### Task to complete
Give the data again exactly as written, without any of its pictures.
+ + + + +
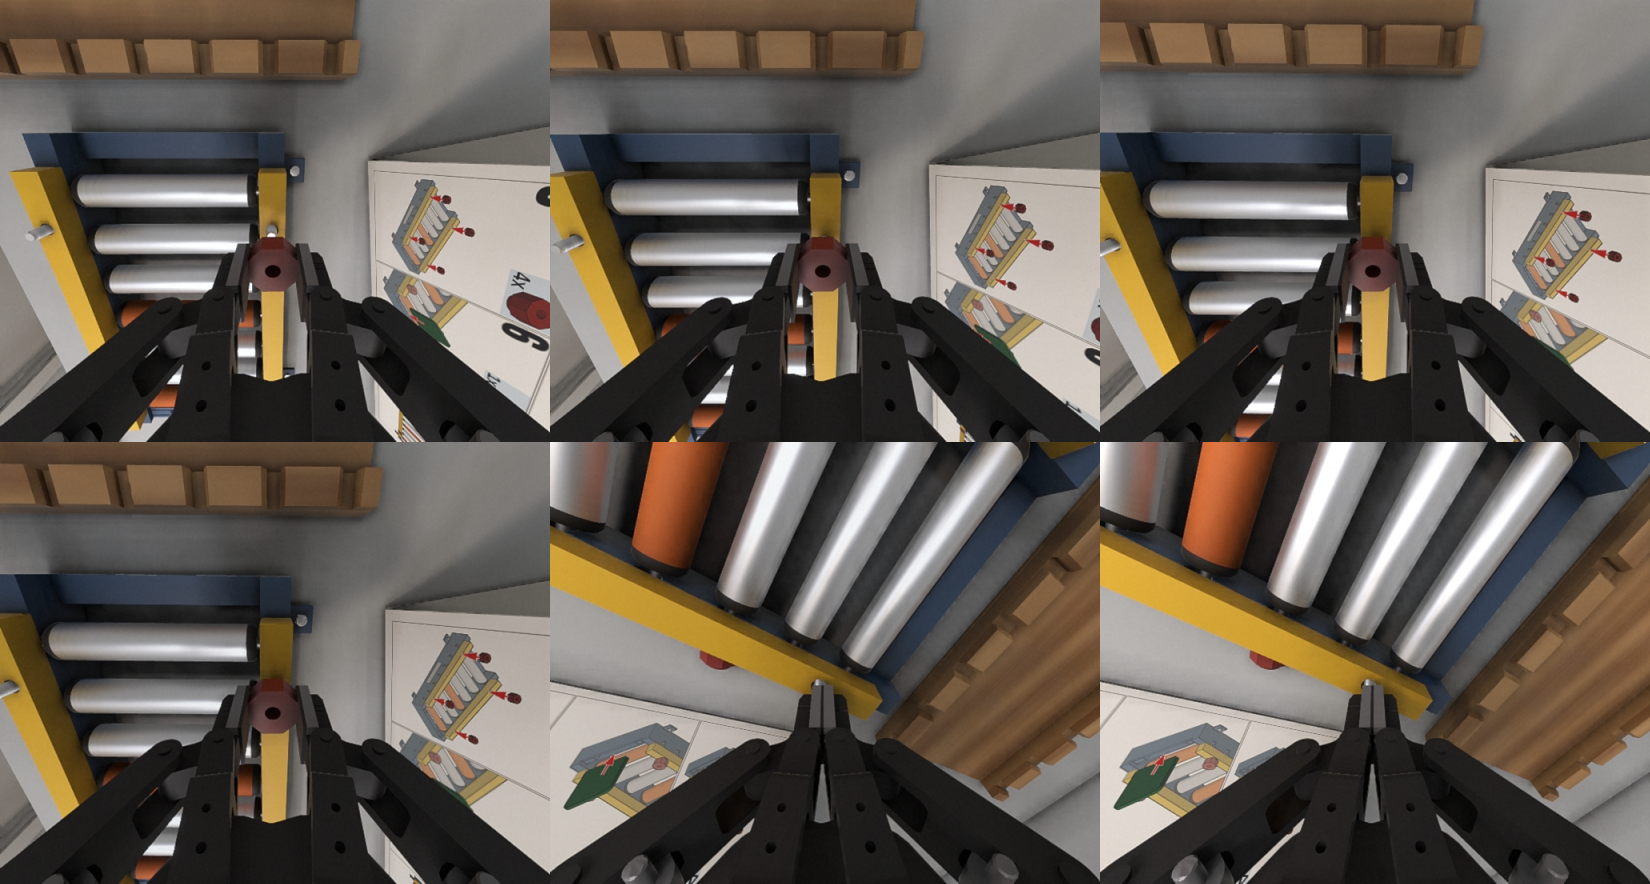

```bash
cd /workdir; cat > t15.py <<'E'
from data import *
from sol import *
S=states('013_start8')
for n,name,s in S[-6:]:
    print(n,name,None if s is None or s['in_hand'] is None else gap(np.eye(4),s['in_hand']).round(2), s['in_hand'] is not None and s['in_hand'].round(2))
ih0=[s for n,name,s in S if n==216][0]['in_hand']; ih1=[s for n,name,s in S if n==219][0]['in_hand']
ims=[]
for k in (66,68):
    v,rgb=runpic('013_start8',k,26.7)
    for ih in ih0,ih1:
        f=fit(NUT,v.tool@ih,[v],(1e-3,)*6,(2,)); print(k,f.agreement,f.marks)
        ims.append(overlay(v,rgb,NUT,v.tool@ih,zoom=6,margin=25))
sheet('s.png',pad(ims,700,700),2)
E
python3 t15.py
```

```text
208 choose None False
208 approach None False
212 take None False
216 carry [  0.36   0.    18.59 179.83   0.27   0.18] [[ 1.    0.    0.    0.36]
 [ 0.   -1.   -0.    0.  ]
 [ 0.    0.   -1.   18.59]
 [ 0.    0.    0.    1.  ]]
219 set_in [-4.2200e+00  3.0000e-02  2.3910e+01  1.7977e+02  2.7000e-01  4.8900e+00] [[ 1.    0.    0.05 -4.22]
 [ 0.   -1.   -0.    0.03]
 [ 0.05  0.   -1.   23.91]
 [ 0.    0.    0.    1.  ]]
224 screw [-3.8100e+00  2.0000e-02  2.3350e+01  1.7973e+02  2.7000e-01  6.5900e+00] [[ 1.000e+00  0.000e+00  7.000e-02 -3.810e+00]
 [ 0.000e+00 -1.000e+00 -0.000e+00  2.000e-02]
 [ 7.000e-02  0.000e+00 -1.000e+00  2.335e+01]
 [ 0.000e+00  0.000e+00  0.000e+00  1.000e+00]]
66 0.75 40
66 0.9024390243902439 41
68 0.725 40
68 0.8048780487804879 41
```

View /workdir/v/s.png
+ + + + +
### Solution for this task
```bash
cd /workdir; cat > t15.py <<'E'
from data import *
from sol import *
S=states('013_start8')
for n,name,s in S[-6:]:
    print(n,name,None if s is None or s['in_hand'] is None else gap(np.eye(4),s['in_hand']).round(2), s['in_hand'] is not None and s['in_hand'].round(2))
ih0=[s for n,name,s in S if n==216][0]['in_hand']; ih1=[s for n,name,s in S if n==219][0]['in_hand']
ims=[]
for k in (66,68):
    v,rgb=runpic('013_start8',k,26.7)
    for ih in ih0,ih1:
        f=fit(NUT,v.tool@ih,[v],(1e-3,)*6,(2,)); print(k,f.agreement,f.marks)
        ims.append(overlay(v,rgb,NUT,v.tool@ih,zoom=6,margin=25))
sheet('s.png',pad(ims,700,700),2)
E
python3 t15.py
```

```text
208 choose None False
208 approach None False
212 take None False
216 carry [  0.36   0.    18.59 179.83   0.27   0.18] [[ 1.    0.    0.    0.36]
 [ 0.   -1.   -0.    0.  ]
 [ 0.    0.   -1.   18.59]
 [ 0.    0.    0.    1.  ]]
219 set_in [-4.2200e+00  3.0000e-02  2.3910e+01  1.7977e+02  2.7000e-01  4.8900e+00] [[ 1.    0.    0.05 -4.22]
 [ 0.   -1.   -0.    0.03]
 [ 0.05  0.   -1.   23.91]
 [ 0.    0.    0.    1.  ]]
224 screw [-3.8100e+00  2.0000e-02  2.3350e+01  1.7973e+02  2.7000e-01  6.5900e+00] [[ 1.000e+00  0.000e+00  7.000e-02 -3.810e+00]
 [ 0.000e+00 -1.000e+00 -0.000e+00  2.000e-02]
 [ 7.000e-02  0.000e+00 -1.000e+00  2.335e+01]
 [ 0.000e+00  0.000e+00  0.000e+00  1.000e+00]]
66 0.75 40
66 0.9024390243902439 41
68 0.725 40
68 0.8048780487804879 41
```

View /workdir/v/s.png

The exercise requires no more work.